The scope of ILSFDA is intended to be inclusive, especially with respect to large developments consisting of one hundred or more units. While there are over twenty statutory and regulatory exemptions available under the Act and related HUD regulations, the exemptions tend to be narrow in scope and are not applicable to most developments. For example, there are eight statutory exemptions which exempt a project from the entire statute (i.e., both the anti-fraud and registration/reporting requirements). Six of the eight apply to special sale situations such as the sale of debt instruments, sale of real estate investment trust stock, sale of lots to governmental entities, sale of cemetery lots and the sale of lots to other developers (who presumably would have to comply with ILSFDA themselves when marketing units). The seventh exemption is for projects of under twenty-five units. While it is clearly intended to exclude small projects, ISLFDA and the related HUD regulations provide elaborate rules regarding the aggregation of units which are part of a common promotional plan. As such, a developer cannot fit within this exemption merely by splitting a project into different phases or dividing ownership of lots among different “developer” entities.
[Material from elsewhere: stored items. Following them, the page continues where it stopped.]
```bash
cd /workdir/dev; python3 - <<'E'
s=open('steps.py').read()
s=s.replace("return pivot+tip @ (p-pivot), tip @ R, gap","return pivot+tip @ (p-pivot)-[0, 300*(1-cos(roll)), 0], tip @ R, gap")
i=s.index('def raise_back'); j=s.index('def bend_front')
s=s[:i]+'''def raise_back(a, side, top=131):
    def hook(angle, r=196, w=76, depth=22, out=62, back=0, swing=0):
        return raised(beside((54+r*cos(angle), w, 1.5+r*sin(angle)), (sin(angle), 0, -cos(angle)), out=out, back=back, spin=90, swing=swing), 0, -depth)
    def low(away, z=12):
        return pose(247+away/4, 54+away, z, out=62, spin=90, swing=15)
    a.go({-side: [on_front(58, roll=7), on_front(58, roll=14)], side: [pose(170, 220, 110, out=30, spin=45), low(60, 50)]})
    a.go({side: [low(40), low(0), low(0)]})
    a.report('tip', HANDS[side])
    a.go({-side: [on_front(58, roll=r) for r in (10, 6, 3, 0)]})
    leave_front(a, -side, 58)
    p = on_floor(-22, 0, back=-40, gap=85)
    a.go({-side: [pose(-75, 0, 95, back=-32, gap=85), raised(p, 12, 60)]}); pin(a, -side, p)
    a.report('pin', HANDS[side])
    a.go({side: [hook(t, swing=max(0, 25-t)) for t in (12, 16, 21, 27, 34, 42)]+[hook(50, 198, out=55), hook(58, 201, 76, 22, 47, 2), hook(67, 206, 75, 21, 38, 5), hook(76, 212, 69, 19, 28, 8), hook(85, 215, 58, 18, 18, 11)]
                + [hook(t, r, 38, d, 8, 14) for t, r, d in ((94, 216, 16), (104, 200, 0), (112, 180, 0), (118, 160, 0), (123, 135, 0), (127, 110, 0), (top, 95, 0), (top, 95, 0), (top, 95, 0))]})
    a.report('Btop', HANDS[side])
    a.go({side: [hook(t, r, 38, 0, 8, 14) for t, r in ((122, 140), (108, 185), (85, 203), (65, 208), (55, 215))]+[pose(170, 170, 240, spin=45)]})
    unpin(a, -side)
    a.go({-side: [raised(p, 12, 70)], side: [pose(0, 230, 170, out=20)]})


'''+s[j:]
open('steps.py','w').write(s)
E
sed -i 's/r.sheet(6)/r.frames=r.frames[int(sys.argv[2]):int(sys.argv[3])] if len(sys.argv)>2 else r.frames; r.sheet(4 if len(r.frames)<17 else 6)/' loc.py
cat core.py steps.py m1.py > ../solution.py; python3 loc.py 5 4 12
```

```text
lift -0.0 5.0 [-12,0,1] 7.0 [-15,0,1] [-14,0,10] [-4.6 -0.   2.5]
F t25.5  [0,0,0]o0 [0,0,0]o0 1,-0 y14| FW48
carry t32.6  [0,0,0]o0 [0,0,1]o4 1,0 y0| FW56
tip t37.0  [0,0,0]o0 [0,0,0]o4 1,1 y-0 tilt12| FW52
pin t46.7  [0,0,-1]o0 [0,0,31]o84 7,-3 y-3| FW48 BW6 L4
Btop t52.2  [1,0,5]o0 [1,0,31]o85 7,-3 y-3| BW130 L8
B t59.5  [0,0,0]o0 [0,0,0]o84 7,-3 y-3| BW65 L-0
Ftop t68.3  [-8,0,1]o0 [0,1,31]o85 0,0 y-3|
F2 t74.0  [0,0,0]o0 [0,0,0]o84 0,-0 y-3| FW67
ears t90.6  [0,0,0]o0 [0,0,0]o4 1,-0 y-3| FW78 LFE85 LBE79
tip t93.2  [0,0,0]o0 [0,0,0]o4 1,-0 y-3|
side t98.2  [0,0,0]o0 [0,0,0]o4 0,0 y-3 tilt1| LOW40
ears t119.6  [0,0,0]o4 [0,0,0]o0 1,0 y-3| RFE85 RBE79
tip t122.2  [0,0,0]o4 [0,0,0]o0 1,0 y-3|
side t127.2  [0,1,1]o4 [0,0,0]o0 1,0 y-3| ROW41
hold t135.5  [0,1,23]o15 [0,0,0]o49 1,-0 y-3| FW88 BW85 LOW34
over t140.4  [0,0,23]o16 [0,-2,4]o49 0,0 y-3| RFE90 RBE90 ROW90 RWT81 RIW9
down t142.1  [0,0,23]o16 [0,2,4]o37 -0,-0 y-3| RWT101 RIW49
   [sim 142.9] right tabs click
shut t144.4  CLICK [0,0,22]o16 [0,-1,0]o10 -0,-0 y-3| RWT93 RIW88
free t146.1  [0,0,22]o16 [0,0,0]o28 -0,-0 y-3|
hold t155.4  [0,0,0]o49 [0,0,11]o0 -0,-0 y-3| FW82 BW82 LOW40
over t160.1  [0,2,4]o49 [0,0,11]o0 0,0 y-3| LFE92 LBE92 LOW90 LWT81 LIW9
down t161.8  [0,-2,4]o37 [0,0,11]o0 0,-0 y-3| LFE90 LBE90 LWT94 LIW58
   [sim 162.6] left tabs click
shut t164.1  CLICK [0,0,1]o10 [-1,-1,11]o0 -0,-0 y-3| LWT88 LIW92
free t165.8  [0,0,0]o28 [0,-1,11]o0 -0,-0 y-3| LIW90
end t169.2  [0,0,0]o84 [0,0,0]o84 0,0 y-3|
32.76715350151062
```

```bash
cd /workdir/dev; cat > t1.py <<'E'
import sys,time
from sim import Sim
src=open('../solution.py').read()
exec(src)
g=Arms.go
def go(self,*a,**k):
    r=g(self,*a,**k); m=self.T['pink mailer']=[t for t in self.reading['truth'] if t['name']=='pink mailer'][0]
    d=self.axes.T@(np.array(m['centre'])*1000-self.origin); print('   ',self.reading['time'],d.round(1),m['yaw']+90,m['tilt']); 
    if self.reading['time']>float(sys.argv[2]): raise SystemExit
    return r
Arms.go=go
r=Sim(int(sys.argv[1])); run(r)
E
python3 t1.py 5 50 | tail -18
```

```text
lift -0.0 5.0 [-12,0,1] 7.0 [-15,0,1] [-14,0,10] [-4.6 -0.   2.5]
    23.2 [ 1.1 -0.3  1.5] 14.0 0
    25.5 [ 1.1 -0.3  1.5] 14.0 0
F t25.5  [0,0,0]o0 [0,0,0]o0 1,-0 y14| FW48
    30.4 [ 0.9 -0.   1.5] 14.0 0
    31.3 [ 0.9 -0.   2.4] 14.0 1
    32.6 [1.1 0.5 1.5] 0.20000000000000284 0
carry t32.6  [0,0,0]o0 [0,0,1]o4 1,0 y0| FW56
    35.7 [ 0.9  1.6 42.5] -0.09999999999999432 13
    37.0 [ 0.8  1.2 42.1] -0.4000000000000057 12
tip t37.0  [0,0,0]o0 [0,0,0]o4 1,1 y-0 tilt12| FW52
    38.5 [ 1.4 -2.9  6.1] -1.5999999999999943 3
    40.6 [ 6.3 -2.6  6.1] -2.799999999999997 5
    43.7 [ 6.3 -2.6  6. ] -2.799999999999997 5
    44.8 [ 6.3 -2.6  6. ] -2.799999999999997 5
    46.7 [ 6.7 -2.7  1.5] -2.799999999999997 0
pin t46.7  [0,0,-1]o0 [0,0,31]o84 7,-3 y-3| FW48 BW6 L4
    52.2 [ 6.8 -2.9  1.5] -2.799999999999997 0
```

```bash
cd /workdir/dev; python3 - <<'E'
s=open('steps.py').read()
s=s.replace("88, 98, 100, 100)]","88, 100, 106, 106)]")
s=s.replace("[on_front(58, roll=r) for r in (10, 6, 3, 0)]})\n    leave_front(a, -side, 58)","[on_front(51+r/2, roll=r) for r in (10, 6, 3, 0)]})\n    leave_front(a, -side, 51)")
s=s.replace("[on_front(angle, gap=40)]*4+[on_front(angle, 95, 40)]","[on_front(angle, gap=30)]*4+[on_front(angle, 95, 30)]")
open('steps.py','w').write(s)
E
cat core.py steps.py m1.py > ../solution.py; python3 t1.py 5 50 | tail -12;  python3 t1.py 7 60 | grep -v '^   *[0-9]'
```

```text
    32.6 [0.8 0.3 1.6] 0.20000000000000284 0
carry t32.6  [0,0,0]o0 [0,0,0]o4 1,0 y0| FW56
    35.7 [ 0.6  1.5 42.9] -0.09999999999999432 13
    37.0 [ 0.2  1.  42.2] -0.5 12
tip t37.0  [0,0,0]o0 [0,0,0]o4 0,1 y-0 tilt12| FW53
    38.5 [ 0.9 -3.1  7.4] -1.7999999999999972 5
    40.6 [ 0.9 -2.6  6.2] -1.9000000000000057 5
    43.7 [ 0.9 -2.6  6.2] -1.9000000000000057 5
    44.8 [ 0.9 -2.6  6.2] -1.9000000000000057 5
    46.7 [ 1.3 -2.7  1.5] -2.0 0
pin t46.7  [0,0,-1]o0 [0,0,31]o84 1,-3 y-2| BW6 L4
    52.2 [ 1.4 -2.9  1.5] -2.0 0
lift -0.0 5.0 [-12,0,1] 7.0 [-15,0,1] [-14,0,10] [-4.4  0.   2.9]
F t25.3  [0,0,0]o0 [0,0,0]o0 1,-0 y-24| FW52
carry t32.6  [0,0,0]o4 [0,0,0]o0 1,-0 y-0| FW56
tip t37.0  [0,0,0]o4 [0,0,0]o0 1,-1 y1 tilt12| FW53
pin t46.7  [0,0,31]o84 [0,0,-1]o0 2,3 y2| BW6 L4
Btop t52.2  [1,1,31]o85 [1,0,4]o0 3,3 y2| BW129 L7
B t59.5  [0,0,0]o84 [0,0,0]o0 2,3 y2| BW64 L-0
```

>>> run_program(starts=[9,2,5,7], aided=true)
The “easiest” exemption of which developers may avail themselves is the exemption for the sale of improved land under a contract obligating a developer to build the unit within a period of two years from contract signing. The problem with using this exemption is that standard industry practice is for developers to limit their liability for failure to timely delivery units. In fact, most developers are reluctant to contractually obligate themselves to deliver a unit within a specific time frame. HUD and the courts have consistently held that for the two-year delivery exemption to apply, developers may not limit a purchaser’s legal and equitable rights in any fashion. To qualify for the exemption, a developer would need to agree that a purchaser may bring a claim for full monetary damages (including consequential damages) in the event the unit is not delivered within two years. In many respects, the realities of qualifying for this exemption may not be much better than the realities of complying with the statute.
Prevailing thought seems to be that the residential housing markets will not recover until some time in 2010. During the upcoming year, the strain on residential developers will continue as an increasing number of purchasers seeking to terminate their purchase contracts. Unfortunately for the developers of large residential developments, their disregard of ILSFDA in years past may yet prove to be very costly.